Tethered by Things: ‘Nothing Important’ (2014)
‘Nothing Important’ is a sixteen-minute song that folds together several narratives over five long verses, a refrain and a short final verse. The lyrics are written in first person and relate the remembered fragments of a life, focussing on members of the narrator’s family. Because there are references to Newcastle upon Tyne and the North East—the Princess Mary Maternity Hospital, Ringtons tea company, the Black Gate of the city castle, Berwick-upon-Tweed—and because Dawson has discussed the song by recollecting scenes from his past that inspired it, there’s a temptation to read the song as autobiography. It’s important to note, however, that Dawson has also mentioned the fallacy of his own memories when discussing the song:
Some things get exaggerated in the same way that a little scratch on your hand can develop into a really nasty wound if you don’t leave it alone but it all comes from the same place. I hope there are little clues about where those moments are … It could be one person or a number of people. I think there are a number of possibilities about who the singer is and whether it’s one person or two or many is open for debate. Whether they are many who think they are one, or one who thinks it is many, or whether it is even human to begin with is a moot point.
—Richard Dawson, interview with John Doran for the Quietus
I’m tempted to read the title track of Nothing Important and its long companion piece ‘The Vile Stuff’ not so much as personal autobiography, but something closer to collective or regional autobiography. By ‘regional autobiography’ I mean something to do with those regional references thar appear in many of Dawson’s songs. Again, we shouldn’t take them too literally; there’s that point that Dawson makes about everyone having a Newton-by-the-Sea, that these specific reference points can be translated by listeners into their own local versions. But it still seems important to me that its these details rather than those that illustrate the songs.

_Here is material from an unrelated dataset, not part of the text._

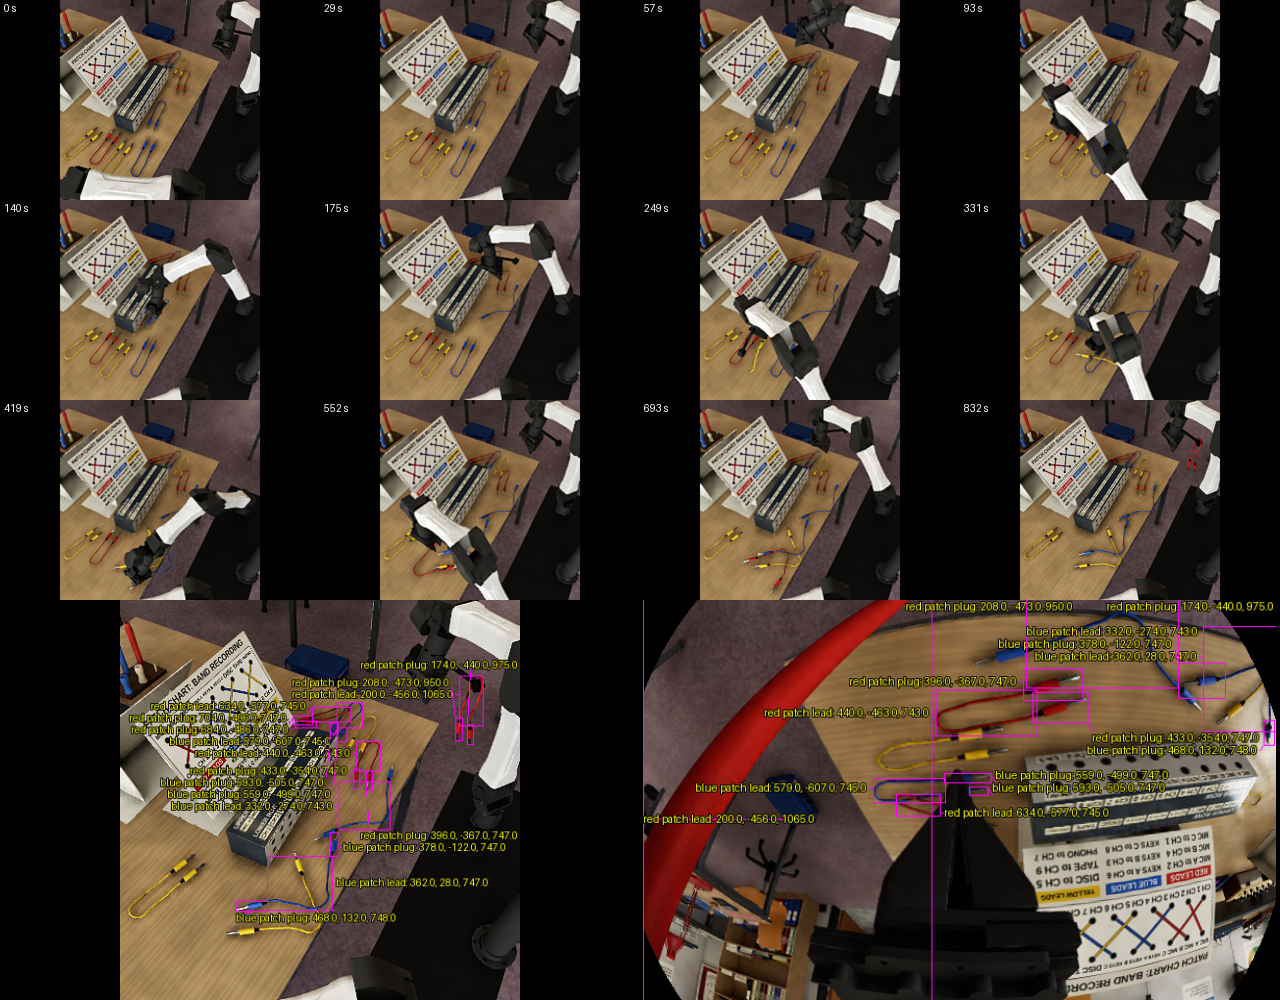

Another way to explain what I mean is to think about three versions of what I call the ‘I remember’ template. By this I mean Joe Brainard’s 1975 book I Remember, consisting of a series of entries beginning with the words ‘I remember’ in which Brainard recollects moments from his past, some of them highly individual and others doubtless shared by an enormous number of his contemporaries. The second version of the template I’m thinking of is Georges Perec’s Je me souviens (1978), not a direct translation of Brainard’s text into the French language (which was done by Marie Chaix), but rather an adaptation of the template that would incorporate Perec’s own memories and a set of French cultural reference points. The same thing was done by Gilbert Adair in 1986 for his book Myths & Memories; Adair adapted the template Perec had inherited from Brainard, using references that would speak more obviously to a British readership.1
When I think of the Ringtons plate that features in ‘Nothing Important’, I sometimes think of the ‘England’s Glory’ matchbox that adorns the cover of Adair’s book.
What all of these writers achieve is a rendering of personally-inflected regional memory, the kind of things that reinforce what Benedict Anderson called ‘imagined community’.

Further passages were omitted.